Wednesday, July 27, 2005

Reform Campaign Finance Reform

"Politics is supposed to be the second oldest profession. I have come to realize that it bears a very close resemblance to the first."

Ronald Reagan - 1977

The free choice of private individuals and organizations to support candidates for public office is intrinsic to the very nature of representative democracy. Any private entity must be permitted to donate its time, labor and capital to the candidate of its choice. While no one who believes in democracy would advocate limiting the amount of time or effort private individuals or organizations may contribute to political candidates or their parties, well intentioned but erroneous reformers have made strenuous efforts to severely limit their monetary contributions.

These attempts have proven to be extremely problematic for two reasons. First, they have been largely ineffectual. In the spirit of the post-Watergate reforms, Congress amended the Federal Election Campaign Act in 1974 by limiting the amount of money individuals and organizations could donate to candidates for federal office. By employing unregulated "soft money" and bundled campaign contributions, however, candidates, their parties, and a myriad of special interest groups have circumvented these and subsequent restrictions. As a result, the Congress passed the McCain-Feingold/Shays-Meehan Campaign Finance Reform Bill and President Bush signed it into law on March 27, 2002. Although this law limits the amount of soft money individuals and organizations may contribute and increases the transparency of issue advertising, it actually doubles the amount of "hard money" contributions that may be bundled into purchasing influence.

Second, restrictions on political donations raise important constitutional issues by inhibiting the freedom of political expression within the public arena. Although most of the provisions of the Campaign Reform Act were upheld by the Supreme Court by a majority vote of five to four, as Justice Scalia wrote succinctly in his dissent in McConnell vs. FEC,
"… an attack upon the funding of speech is an attack upon speech itself."

Thus, both practice and theory compel opposition to recent congressional efforts to promulgate these futile and unconstitutional limitations upon the ability of individuals and organizations to express their political opinions by contributing their time, effort, or property to candidates for public office.

Because it plays a vital role in campaigns for public office, private capital has been, is and will be an essential element of the democratic process. Nevertheless, massive political contributions may be accompanied by an actual or tacit quid pro quo. In so doing they transmute from the expression of political opinion, which is protected by the First Amendment, to bribery, which is not.

The Supreme Court recognized the difference between protected speech and bribery in its 1976 decision, Buckley v. Valeo. In this decision, it held that although portions of the Federal Election Campaign Act of 1974 were unconstitutional, Congress could place restrictions upon most political donations because doing so is one of the,
"… primary weapons against the reality or appearance of improper influence stemming from the dependence of candidates on large campaign contributions."
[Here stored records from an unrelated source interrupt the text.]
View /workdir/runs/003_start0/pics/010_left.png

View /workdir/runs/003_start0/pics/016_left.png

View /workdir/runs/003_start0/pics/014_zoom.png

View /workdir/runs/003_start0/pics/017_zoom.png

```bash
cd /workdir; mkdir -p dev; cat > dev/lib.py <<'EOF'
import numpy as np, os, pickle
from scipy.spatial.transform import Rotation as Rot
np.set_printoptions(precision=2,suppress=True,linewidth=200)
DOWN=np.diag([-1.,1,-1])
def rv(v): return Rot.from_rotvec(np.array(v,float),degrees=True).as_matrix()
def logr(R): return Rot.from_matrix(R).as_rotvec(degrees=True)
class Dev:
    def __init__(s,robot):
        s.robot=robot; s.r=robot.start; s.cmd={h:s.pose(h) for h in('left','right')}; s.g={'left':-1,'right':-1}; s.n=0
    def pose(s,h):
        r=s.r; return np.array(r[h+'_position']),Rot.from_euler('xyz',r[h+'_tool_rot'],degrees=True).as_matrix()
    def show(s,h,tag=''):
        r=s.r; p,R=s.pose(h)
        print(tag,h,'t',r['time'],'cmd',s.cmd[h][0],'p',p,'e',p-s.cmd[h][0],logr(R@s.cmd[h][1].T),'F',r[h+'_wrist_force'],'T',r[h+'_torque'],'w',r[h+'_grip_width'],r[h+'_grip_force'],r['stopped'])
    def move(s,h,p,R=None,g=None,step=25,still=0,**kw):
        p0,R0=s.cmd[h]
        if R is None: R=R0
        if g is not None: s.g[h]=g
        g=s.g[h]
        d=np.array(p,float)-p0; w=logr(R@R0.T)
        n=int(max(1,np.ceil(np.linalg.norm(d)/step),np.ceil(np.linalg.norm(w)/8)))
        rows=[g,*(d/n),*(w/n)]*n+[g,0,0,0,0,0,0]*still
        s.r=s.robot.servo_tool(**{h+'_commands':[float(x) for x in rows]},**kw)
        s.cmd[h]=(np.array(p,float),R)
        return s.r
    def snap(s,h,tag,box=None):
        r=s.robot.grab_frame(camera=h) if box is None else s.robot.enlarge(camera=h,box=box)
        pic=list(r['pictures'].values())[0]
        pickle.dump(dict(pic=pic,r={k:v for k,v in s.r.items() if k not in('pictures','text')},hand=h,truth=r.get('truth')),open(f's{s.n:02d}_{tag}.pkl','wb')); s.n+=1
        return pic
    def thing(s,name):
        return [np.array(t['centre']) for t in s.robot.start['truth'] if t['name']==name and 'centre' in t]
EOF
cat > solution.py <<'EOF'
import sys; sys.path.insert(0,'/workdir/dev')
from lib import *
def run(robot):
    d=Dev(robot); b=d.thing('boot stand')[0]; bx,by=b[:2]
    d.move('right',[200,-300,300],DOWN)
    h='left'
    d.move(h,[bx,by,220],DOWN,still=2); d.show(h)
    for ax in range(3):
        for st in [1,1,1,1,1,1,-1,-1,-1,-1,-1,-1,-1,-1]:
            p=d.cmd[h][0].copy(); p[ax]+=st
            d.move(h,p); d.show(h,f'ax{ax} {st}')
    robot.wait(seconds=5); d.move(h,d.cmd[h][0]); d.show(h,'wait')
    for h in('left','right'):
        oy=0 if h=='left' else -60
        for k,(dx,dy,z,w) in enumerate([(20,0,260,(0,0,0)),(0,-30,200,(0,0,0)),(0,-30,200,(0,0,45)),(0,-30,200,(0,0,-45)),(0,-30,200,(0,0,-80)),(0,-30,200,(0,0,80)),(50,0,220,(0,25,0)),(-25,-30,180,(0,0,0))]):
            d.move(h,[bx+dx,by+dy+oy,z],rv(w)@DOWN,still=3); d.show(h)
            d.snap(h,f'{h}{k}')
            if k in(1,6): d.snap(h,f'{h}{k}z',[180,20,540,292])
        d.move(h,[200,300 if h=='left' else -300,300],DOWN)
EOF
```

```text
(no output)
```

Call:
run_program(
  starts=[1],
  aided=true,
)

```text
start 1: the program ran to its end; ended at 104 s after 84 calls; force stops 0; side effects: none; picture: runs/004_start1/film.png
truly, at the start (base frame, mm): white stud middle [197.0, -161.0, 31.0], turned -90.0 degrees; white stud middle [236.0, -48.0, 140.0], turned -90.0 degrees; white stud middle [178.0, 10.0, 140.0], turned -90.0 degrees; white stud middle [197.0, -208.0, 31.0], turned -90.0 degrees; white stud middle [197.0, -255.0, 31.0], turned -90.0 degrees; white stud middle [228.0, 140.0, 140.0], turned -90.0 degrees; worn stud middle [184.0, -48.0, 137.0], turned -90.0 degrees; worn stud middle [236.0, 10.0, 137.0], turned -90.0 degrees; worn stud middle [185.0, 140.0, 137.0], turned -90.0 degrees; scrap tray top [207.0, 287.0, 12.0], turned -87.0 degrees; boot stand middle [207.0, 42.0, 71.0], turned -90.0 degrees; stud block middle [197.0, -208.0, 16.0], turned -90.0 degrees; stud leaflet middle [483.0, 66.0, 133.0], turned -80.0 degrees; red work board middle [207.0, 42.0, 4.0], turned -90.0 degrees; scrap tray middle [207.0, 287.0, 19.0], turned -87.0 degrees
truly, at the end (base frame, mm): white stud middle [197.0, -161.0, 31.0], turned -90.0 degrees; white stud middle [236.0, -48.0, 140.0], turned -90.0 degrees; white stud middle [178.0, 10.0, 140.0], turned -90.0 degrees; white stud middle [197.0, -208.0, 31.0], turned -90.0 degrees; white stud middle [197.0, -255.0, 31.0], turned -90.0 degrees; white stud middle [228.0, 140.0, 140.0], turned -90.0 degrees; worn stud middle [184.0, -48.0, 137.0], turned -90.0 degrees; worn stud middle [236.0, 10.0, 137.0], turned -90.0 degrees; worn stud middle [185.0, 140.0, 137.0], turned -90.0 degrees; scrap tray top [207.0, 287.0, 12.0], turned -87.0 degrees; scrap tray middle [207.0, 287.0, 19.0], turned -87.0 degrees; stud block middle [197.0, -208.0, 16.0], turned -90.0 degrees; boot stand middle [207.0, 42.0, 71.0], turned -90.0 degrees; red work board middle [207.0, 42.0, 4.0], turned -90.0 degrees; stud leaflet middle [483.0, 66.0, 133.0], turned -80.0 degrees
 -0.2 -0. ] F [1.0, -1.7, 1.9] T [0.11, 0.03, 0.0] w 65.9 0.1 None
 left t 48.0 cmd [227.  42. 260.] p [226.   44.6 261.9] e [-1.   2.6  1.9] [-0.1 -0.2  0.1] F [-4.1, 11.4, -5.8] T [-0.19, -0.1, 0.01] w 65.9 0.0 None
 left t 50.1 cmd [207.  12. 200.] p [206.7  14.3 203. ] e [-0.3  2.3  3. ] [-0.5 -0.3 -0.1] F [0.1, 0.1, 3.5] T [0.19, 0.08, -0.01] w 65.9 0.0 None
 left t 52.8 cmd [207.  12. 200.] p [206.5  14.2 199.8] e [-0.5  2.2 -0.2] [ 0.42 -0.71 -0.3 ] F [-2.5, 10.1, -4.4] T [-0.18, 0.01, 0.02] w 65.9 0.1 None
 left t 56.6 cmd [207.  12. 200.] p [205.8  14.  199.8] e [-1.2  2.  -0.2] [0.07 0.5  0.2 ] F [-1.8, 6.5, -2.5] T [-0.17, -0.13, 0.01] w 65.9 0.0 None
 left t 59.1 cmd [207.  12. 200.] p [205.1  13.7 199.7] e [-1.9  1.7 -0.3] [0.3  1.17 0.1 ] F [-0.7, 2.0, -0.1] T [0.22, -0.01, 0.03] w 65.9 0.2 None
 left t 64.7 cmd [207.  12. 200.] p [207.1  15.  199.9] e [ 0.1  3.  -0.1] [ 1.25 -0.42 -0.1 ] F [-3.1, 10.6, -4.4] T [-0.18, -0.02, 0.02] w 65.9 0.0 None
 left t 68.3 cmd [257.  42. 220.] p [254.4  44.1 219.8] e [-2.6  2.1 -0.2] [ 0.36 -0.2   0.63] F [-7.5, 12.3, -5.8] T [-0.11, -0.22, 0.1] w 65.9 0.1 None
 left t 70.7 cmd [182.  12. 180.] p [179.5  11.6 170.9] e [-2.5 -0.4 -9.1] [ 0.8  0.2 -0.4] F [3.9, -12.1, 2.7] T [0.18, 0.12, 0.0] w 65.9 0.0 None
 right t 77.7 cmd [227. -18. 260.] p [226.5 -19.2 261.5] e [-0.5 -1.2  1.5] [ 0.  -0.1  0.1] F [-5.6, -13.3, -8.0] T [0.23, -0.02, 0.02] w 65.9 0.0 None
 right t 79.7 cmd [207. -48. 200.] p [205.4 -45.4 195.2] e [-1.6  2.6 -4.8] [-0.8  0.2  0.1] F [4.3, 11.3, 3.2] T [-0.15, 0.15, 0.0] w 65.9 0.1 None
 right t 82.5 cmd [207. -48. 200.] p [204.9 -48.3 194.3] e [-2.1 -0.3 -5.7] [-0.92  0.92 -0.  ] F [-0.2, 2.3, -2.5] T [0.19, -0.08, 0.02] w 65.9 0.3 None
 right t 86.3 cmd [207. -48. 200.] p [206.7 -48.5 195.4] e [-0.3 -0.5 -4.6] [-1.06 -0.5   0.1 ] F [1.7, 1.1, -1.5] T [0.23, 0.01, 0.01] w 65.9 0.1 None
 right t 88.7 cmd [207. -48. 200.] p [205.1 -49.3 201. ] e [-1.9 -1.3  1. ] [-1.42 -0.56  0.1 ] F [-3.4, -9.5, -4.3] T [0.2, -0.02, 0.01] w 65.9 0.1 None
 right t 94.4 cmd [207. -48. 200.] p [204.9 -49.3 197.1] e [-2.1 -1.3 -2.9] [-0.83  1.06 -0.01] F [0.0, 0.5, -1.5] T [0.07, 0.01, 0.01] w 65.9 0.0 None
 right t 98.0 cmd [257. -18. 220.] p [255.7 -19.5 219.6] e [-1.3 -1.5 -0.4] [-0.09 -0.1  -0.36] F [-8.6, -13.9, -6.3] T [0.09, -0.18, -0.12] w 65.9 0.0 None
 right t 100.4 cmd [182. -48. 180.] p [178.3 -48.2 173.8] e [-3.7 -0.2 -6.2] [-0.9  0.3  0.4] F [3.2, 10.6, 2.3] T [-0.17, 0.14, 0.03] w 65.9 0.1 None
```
Simply put, in attempting to differentiate between a donation and a bribe, the Court distinguished between political contributions that do not purchase influence and those that do. It then maintained that that former is protected speech, and that the latter is not. Thus, the Court permitted reformers of campaign financing to reduce the corrupting influence of large campaign contributions by limiting their size. Conversely, their opponents contend that these limitations place unreasonable and unconstitutional restrictions upon the freedom of donors to express their political opinions financially. Unfortunately, both sides in this dispute have missed the crux of the issue: they are arguing about the money when the real problem is not the money but the influence it purchases.

The proper resolution of this issue can be found in the famous standard espoused by Supreme Court Justice Oliver Wendell Holmes, Jr. in his opinion in Schenck v. United States in 1919. This standard permits a prior restraint against free speech, such as political contributions, when they exhibit a "clear and present danger" to bring about "substantive evils that Congress has a right to prevent". Bribery and improper influence clearly meet this standard. As Justice Holmes observed crucially, however,
"It is always a case of proximity and degree."

Thus, when the proximity of the private donor to the public candidate is high and the degree of the donation is large, corrupting influence is likely to ensue: political favors will be bought and sold. When either the proximity or the degree is reduced so that improper influence is eliminated, political donations become a benign form of free speech.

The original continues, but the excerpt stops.